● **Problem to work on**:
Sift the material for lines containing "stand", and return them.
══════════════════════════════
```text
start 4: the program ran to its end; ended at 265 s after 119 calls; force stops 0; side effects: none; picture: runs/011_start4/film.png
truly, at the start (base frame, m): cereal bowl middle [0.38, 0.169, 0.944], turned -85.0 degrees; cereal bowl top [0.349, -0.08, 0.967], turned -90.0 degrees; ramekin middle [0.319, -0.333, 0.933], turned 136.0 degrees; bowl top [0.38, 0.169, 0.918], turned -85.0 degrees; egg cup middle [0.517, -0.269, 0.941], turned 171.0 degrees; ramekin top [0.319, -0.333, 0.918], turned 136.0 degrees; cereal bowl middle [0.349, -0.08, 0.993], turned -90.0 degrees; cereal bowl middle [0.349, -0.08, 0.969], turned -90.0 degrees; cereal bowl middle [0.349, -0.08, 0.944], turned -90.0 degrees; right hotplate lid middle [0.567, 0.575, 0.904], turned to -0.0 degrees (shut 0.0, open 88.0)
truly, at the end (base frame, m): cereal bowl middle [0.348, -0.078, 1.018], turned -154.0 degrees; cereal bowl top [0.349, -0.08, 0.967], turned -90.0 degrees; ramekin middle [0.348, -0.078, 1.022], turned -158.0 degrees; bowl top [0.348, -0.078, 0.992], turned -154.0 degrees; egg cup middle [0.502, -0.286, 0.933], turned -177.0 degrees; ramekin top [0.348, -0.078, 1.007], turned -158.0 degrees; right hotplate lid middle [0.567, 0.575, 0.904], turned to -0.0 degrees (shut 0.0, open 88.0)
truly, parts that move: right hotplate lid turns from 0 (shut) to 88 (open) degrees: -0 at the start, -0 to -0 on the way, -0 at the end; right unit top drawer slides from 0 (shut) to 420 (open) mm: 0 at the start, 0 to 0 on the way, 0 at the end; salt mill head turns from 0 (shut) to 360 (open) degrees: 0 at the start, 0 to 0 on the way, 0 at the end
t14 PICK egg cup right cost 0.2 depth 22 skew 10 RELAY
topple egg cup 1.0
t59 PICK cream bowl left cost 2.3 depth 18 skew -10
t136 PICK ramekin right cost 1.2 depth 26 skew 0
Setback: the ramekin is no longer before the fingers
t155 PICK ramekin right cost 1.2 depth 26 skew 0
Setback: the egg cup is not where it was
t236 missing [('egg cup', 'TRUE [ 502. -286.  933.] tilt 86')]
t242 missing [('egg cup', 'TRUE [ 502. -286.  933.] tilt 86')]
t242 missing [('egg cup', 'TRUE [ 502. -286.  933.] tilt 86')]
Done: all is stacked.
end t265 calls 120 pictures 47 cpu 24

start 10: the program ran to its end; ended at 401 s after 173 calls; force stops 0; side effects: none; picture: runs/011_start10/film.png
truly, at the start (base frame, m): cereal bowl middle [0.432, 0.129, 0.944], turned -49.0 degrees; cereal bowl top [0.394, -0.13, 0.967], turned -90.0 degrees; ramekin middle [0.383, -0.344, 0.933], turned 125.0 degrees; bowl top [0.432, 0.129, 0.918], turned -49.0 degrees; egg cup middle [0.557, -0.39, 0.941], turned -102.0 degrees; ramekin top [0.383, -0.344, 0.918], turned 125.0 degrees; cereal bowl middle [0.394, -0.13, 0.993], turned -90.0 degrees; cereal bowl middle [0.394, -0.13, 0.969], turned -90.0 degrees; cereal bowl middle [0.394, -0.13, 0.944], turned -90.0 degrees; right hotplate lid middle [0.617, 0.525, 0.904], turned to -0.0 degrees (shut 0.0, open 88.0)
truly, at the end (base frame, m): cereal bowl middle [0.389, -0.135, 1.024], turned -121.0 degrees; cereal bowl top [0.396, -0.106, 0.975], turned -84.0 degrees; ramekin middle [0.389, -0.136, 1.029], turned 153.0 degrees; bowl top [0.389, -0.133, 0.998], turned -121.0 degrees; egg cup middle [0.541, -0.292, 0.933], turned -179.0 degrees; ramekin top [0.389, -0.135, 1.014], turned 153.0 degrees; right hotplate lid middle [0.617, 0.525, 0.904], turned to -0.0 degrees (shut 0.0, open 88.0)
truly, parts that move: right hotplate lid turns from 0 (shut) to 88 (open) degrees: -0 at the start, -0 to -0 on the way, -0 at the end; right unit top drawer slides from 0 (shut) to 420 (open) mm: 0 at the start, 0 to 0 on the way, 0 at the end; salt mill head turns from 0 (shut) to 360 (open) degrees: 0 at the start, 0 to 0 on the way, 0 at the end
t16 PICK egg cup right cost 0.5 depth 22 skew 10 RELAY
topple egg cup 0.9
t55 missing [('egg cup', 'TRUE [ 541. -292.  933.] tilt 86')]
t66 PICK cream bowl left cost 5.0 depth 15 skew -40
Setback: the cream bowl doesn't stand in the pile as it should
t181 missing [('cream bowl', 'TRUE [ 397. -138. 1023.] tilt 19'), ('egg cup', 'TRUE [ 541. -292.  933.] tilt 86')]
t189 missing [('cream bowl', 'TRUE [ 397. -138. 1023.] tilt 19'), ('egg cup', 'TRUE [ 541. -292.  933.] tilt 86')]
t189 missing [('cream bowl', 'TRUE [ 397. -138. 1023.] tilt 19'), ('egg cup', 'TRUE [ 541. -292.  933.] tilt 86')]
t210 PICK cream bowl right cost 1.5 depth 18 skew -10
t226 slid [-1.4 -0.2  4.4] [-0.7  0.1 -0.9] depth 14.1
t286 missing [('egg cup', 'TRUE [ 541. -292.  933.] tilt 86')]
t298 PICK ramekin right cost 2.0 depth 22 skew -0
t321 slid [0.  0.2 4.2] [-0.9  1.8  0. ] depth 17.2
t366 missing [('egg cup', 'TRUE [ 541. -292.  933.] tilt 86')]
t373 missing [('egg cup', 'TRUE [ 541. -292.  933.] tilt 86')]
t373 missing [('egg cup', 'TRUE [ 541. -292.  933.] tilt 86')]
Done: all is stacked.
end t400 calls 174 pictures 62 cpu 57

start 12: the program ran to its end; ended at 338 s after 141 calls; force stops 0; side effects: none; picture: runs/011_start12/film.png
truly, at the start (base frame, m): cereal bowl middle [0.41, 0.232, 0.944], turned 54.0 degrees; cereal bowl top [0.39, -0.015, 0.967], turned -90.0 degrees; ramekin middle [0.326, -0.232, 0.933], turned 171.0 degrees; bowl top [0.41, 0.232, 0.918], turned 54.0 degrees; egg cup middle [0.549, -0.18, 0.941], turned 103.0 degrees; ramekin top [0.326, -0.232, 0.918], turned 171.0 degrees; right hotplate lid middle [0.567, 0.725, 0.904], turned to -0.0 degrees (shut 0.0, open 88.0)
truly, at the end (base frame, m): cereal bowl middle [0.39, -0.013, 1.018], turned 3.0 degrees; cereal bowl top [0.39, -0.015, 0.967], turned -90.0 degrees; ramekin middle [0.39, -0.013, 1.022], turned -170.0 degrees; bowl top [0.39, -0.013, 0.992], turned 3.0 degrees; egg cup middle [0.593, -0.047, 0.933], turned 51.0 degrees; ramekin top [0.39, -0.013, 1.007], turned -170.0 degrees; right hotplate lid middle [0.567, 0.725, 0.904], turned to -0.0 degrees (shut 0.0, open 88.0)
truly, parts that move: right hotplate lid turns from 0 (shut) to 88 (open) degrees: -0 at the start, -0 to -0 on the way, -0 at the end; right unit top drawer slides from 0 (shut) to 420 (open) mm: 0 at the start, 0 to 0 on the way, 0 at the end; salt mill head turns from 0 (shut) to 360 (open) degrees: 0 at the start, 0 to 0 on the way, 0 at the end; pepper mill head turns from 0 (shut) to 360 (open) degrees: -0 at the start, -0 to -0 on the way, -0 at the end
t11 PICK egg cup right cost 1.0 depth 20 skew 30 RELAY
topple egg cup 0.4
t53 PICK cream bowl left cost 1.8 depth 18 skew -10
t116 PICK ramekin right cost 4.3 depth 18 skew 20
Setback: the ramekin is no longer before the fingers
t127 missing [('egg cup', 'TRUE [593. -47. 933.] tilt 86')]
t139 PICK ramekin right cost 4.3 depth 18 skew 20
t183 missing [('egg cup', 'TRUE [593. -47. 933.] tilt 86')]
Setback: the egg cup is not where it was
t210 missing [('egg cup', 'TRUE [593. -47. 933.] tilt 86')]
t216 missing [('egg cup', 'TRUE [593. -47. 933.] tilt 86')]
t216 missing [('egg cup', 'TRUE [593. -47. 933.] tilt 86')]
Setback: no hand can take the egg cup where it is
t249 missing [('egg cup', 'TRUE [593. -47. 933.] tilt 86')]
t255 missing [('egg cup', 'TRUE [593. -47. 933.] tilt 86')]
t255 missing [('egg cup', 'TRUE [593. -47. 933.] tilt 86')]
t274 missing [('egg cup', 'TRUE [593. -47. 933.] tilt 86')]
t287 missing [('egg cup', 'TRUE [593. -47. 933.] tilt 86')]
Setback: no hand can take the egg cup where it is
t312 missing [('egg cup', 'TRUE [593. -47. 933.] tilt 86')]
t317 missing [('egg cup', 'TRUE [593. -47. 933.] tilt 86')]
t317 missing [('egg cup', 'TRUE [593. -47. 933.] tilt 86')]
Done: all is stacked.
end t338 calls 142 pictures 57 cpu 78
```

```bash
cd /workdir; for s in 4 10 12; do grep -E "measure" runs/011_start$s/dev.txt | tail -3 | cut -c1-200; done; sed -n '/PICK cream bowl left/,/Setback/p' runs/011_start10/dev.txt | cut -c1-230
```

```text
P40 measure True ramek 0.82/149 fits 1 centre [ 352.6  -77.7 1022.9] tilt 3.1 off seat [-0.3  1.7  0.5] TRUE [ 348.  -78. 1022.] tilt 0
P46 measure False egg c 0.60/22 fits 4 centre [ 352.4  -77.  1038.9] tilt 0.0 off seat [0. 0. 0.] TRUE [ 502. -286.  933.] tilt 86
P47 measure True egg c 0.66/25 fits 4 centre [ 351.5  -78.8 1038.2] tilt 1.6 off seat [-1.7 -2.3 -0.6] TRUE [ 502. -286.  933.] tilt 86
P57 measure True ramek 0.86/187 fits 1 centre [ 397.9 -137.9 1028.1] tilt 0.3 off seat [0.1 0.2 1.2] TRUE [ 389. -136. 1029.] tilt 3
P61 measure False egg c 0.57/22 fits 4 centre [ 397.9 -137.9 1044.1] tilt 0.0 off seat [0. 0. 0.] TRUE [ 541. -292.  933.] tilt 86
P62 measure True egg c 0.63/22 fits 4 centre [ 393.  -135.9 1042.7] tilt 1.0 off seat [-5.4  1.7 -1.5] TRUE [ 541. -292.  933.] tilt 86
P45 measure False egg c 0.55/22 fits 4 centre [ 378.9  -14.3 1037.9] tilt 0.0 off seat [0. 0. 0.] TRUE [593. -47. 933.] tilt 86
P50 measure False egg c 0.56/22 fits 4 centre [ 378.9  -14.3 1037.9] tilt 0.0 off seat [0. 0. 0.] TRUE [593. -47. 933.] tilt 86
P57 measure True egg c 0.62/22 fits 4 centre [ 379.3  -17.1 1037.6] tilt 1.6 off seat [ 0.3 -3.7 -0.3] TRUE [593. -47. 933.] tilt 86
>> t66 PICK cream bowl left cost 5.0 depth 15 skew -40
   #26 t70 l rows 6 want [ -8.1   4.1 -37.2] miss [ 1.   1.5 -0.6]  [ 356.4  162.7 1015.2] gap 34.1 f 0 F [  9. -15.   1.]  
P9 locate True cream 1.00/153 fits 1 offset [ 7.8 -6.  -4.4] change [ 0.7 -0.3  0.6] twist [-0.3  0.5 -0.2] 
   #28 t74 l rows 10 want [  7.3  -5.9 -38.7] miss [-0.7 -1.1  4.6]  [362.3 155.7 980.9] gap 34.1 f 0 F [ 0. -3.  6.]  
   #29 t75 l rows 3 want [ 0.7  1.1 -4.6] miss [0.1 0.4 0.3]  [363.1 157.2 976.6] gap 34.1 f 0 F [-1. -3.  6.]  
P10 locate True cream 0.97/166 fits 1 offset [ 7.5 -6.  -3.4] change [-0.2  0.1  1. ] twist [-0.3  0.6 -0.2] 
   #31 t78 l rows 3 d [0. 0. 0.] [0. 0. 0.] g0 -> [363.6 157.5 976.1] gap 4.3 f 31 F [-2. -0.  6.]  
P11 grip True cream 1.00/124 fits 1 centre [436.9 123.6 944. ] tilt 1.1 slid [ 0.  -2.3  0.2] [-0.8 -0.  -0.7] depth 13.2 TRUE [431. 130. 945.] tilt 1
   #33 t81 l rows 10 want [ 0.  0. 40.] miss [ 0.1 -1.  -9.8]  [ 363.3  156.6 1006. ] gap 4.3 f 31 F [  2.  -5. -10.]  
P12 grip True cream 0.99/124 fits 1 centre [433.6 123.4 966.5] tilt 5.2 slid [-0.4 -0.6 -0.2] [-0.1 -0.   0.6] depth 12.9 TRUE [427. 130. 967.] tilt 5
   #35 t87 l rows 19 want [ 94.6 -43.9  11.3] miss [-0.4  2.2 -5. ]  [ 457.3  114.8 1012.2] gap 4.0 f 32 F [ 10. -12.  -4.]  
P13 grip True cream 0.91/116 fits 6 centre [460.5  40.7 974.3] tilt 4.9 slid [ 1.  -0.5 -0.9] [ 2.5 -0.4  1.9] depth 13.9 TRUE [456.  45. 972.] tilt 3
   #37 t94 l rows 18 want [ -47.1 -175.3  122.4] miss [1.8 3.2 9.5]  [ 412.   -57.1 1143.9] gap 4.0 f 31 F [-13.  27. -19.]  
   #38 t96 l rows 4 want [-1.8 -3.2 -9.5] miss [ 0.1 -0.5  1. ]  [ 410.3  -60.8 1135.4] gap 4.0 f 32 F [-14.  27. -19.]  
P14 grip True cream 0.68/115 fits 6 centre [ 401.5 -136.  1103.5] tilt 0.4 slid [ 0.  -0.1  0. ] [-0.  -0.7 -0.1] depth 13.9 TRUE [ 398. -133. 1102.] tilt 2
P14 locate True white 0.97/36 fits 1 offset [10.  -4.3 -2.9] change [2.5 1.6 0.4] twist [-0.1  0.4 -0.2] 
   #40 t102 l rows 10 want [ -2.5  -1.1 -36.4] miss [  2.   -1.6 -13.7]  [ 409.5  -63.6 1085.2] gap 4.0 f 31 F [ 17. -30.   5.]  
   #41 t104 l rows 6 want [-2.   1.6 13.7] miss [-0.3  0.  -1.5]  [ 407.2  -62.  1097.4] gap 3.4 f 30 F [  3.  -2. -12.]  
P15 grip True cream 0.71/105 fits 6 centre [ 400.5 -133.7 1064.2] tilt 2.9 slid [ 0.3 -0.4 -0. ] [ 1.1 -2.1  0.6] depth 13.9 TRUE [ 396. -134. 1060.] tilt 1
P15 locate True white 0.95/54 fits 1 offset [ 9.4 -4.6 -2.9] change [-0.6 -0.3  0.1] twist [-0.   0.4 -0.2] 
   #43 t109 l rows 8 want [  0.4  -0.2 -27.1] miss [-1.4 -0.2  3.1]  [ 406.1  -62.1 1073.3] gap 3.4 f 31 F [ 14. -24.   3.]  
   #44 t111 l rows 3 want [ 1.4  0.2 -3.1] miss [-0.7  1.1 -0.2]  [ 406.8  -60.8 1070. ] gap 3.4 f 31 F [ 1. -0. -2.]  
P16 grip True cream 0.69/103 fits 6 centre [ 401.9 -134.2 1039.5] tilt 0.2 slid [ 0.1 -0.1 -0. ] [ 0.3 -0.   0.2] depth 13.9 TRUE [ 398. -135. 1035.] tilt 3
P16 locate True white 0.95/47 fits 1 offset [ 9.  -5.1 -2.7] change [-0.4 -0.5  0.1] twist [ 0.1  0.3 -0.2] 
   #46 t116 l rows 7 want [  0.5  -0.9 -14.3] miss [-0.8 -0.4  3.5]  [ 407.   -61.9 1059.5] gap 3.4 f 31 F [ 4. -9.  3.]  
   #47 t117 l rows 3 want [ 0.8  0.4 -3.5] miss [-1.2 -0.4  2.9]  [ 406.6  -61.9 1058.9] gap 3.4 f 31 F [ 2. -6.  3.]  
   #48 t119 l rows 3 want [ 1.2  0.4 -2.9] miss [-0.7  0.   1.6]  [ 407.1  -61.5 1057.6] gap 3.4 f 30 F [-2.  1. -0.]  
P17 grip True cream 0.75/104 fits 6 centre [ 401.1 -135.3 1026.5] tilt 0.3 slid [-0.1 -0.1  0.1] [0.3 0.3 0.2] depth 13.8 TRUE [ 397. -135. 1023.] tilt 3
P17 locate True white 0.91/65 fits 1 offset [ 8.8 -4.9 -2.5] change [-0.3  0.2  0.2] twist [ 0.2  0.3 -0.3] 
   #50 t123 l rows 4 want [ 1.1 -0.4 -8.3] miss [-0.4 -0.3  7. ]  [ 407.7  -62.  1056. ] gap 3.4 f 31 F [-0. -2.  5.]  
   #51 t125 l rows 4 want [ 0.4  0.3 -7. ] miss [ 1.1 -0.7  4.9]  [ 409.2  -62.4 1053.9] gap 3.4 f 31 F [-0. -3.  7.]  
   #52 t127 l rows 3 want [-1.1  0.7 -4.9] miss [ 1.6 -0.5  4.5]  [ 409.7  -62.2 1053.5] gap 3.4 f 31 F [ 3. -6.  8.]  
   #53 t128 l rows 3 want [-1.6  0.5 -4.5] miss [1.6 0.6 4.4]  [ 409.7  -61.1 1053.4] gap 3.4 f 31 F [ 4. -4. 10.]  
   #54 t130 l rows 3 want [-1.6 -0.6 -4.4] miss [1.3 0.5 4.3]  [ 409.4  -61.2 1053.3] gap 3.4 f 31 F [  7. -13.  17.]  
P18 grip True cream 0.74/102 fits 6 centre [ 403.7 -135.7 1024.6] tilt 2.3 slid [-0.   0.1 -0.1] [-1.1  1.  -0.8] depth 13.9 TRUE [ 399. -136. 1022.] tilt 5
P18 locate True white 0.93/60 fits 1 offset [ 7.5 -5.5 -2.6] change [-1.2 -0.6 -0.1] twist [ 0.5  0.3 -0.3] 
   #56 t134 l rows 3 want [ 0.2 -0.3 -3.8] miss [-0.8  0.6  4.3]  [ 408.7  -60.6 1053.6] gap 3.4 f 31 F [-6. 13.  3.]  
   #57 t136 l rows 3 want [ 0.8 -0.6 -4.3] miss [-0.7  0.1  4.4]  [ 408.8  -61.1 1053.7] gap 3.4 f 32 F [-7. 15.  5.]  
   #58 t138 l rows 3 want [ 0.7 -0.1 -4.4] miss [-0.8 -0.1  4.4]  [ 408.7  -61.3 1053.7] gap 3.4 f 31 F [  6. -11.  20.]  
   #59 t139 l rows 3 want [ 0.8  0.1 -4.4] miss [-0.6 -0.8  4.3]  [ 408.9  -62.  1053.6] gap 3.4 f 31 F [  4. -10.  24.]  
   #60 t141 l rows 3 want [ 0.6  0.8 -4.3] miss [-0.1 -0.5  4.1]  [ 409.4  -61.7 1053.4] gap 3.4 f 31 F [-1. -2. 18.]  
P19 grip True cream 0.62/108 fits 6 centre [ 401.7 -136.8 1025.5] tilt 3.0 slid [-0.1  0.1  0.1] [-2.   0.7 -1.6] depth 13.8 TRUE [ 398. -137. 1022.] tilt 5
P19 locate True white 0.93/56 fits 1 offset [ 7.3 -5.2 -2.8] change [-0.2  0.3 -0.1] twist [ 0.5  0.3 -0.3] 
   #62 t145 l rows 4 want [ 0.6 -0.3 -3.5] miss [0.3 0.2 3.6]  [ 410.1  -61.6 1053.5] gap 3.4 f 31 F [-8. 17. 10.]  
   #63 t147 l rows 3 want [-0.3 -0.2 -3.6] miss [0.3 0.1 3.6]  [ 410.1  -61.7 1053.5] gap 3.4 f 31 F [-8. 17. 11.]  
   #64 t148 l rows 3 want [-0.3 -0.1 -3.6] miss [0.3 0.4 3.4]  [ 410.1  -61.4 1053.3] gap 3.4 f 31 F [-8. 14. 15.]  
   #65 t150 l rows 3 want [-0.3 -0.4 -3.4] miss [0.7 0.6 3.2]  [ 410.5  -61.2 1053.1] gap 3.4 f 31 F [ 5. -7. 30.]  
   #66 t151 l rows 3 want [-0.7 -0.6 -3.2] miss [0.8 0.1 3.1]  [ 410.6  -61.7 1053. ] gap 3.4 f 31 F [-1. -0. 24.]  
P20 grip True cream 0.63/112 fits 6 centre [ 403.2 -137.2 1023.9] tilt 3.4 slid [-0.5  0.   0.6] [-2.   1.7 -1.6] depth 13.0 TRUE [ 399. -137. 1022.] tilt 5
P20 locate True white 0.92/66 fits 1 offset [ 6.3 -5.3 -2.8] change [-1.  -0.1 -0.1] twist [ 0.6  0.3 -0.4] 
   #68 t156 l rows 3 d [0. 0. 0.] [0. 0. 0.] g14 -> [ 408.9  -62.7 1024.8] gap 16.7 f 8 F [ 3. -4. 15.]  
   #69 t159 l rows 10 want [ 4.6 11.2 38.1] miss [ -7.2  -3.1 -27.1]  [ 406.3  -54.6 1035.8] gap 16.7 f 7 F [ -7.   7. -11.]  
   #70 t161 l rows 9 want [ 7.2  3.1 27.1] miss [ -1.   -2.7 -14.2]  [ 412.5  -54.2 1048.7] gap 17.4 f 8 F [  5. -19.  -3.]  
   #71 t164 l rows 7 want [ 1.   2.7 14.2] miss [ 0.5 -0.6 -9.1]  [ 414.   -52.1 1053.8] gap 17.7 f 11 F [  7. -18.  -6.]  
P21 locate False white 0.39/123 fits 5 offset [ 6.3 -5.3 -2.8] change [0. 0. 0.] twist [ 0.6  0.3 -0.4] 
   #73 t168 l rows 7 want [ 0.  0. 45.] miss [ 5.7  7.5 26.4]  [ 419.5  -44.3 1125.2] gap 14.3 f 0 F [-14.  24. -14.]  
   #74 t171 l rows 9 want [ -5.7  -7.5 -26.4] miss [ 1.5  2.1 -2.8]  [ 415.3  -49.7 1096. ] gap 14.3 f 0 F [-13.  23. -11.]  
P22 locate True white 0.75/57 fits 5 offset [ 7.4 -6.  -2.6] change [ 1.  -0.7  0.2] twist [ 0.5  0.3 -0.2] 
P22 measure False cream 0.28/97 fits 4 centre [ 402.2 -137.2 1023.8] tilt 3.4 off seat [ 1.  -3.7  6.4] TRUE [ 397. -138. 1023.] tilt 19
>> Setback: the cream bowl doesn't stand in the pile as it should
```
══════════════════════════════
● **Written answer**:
Setback: the cream bowl doesn't stand in the pile as it should
>> Setback: the cream bowl doesn't stand in the pile as it should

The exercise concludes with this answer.